Dividend Stocks You Can’t Live Without, No. 1: Campbell Soup Co.
When it comes to brand recognition, it’s hard to compete with Campbell Soup Co. (NYSE: CPB). More than a half-century after the Campbell’s Soup can became a piece of counterculture art, it retains its signature carnelian red-and-white color scheme (originally modeled after Cornell’s football uniforms).

There isn’t much reason to tinker with the brand. Campbell is the most reputable company in the United States, according to an annual report released by the Reputation Institute.

But it isn’t just soup that’s generating profits for the Camden, N.J.-based company. Pepperidge Farm, V8, Arnott’s, Bolthouse Farms, Pace, and Prego are all under the umbrella of Campbell Soup, which sells products in 120 countries.

In spite of its nearly 150-year history, CPB has made a commitment to 21st century business practices.

Among its pledges to investors and customers is to increase transparency and sustainability in its food production processes. Campbell has also made significant inroads into the e-commerce market, with the expectation that the company will generate $300 million in annual e-commerce sales by 2021.

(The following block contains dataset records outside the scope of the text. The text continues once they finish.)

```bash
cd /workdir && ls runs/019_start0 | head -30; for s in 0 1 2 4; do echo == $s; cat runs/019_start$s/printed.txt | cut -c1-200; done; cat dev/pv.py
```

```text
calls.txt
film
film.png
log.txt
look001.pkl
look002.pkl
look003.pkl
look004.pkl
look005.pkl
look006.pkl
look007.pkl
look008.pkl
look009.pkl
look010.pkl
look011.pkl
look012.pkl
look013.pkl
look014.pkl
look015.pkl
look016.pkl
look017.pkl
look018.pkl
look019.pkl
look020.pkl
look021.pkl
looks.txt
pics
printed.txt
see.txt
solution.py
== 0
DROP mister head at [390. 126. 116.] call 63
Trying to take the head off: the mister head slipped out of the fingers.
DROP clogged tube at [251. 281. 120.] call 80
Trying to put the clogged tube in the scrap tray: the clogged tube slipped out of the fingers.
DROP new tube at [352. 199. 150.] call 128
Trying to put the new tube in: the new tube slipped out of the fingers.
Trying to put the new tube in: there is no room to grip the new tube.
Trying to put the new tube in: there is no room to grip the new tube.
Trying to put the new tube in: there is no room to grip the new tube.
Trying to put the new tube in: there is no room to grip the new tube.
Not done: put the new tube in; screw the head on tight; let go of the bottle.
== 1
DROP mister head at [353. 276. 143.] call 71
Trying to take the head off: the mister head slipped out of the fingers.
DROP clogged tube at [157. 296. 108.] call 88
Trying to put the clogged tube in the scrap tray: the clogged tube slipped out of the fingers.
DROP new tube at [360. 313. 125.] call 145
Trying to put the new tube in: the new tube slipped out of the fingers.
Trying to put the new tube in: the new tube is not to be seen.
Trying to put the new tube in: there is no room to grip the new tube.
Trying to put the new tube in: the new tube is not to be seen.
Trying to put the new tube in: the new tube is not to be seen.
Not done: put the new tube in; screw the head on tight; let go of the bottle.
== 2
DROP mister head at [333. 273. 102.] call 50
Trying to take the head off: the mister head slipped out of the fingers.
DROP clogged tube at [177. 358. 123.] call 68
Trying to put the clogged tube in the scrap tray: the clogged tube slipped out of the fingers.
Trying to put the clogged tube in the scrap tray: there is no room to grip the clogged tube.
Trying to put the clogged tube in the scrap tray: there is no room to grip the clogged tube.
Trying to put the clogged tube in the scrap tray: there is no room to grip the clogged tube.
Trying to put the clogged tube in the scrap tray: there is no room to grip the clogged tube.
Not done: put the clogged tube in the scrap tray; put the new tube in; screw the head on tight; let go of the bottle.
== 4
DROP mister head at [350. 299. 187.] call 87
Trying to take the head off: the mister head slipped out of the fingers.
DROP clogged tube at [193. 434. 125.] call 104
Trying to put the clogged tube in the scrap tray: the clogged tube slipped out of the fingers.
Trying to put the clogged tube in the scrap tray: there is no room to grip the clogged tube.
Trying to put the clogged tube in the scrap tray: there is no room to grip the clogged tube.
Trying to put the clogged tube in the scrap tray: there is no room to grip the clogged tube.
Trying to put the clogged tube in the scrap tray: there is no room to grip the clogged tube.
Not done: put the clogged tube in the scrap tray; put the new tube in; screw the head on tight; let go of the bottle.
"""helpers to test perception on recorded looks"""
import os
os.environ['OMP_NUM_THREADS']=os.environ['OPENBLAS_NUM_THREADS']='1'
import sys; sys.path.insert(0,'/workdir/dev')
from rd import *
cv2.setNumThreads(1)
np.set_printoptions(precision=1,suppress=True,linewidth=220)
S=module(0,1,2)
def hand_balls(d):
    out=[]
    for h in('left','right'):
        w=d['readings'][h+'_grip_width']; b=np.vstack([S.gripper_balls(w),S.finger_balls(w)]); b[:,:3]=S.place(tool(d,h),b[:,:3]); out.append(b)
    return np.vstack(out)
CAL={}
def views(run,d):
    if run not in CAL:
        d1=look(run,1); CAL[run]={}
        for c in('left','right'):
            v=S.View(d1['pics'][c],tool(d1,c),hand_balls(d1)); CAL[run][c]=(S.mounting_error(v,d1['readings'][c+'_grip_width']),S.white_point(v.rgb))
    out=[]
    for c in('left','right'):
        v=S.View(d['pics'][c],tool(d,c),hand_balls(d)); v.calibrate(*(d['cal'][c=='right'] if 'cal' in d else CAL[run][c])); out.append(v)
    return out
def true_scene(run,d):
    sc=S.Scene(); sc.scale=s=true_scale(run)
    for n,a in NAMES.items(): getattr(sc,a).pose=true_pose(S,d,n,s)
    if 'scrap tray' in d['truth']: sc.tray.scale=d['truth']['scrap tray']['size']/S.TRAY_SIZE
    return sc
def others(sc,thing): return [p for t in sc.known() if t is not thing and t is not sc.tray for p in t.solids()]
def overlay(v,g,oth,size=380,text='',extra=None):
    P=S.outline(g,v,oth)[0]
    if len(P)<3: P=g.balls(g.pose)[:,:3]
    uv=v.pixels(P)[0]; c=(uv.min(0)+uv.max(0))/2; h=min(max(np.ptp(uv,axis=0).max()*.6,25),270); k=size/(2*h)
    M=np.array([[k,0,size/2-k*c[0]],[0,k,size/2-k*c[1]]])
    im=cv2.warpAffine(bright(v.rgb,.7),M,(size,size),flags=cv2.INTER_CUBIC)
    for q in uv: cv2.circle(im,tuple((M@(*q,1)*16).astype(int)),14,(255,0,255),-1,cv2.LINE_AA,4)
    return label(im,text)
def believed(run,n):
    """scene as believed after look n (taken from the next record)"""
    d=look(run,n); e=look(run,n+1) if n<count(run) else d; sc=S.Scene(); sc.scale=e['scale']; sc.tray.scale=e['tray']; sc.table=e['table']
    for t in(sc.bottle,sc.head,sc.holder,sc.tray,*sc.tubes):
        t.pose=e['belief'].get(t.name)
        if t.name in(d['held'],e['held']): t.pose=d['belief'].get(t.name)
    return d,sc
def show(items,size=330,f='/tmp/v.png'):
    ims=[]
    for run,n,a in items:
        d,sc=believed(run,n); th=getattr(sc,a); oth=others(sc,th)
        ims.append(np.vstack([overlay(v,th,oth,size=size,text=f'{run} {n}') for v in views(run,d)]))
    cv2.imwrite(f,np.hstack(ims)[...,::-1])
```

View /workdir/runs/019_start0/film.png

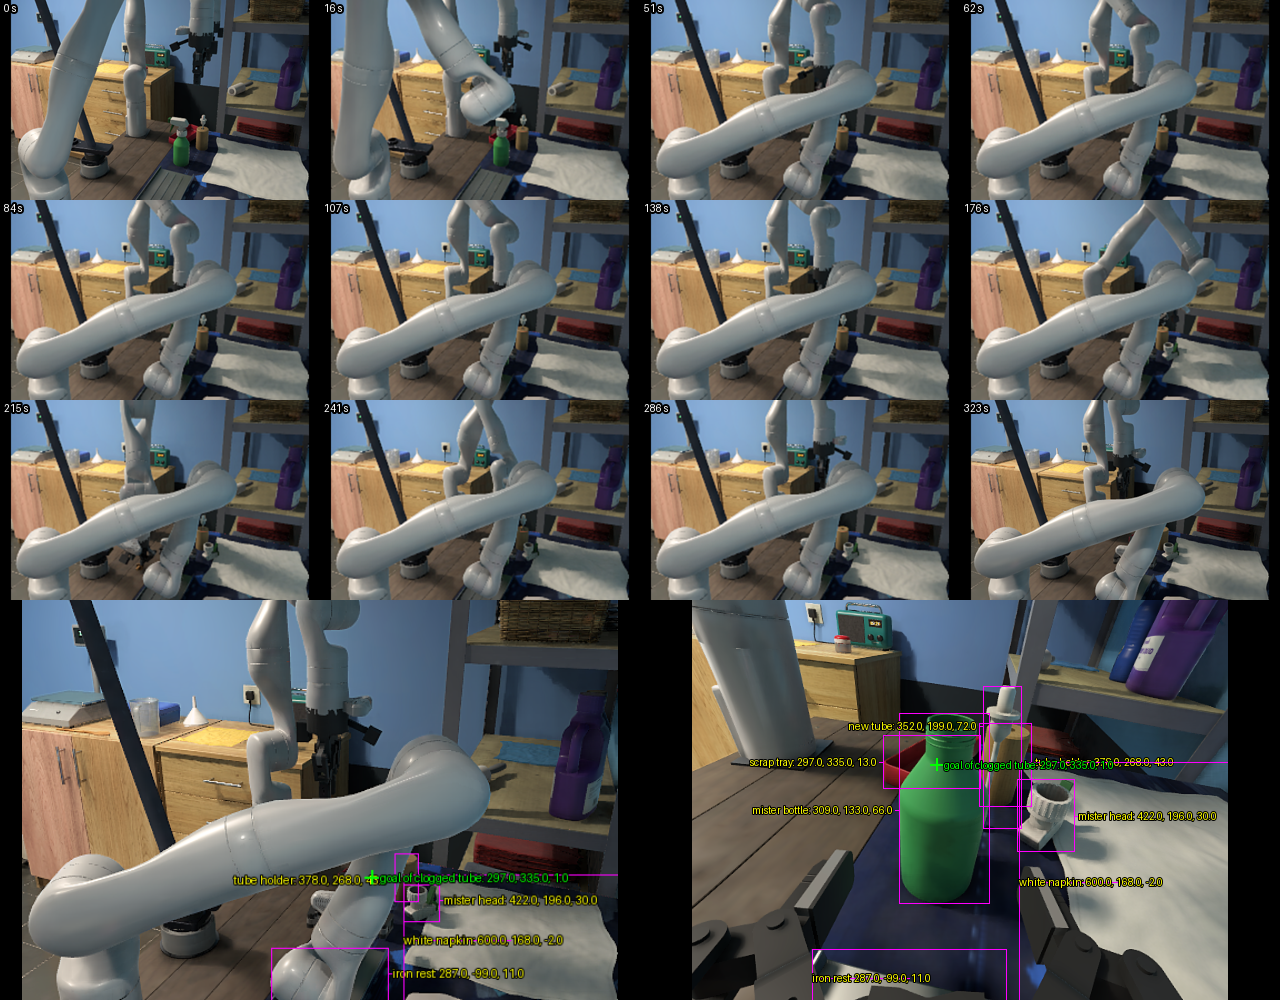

The company made a significant move toward that end by partnering with meal-kit service Chef’d in 2017. One benefit from the partnership means that web users who find recipes on the Campbell’s Kitchen website can be directed straight to Chef’d, where they can order the ingredients – all in the proper proportions – and have them delivered directly to their door.

Campbell also acquired North Carolina-based snack food giant Snyder’s-Lance in March. Aside from $300 million in cost synergies and savings, the merger gives the companies a combined $10 billion in annual revenue. The snack food industry, which after the merger comprises 46% of Campbell’s business, is projected by Research & Markets to grow 25% to $620 billion by 2021.

CPB has an earnings report coming up on May 18. Analysts expect an EPS of $0.61, which would be a 3.4% increase from a year earlier. Keep in mind, though, that Campbell beat expectations last quarter by 22%.

Let’s not forget the 3.4% dividend yield, at a 40.3% payout ratio. This company might just keep delivering returns for another 150 years. But if not, it should still be a solid stock for the foreseeable future.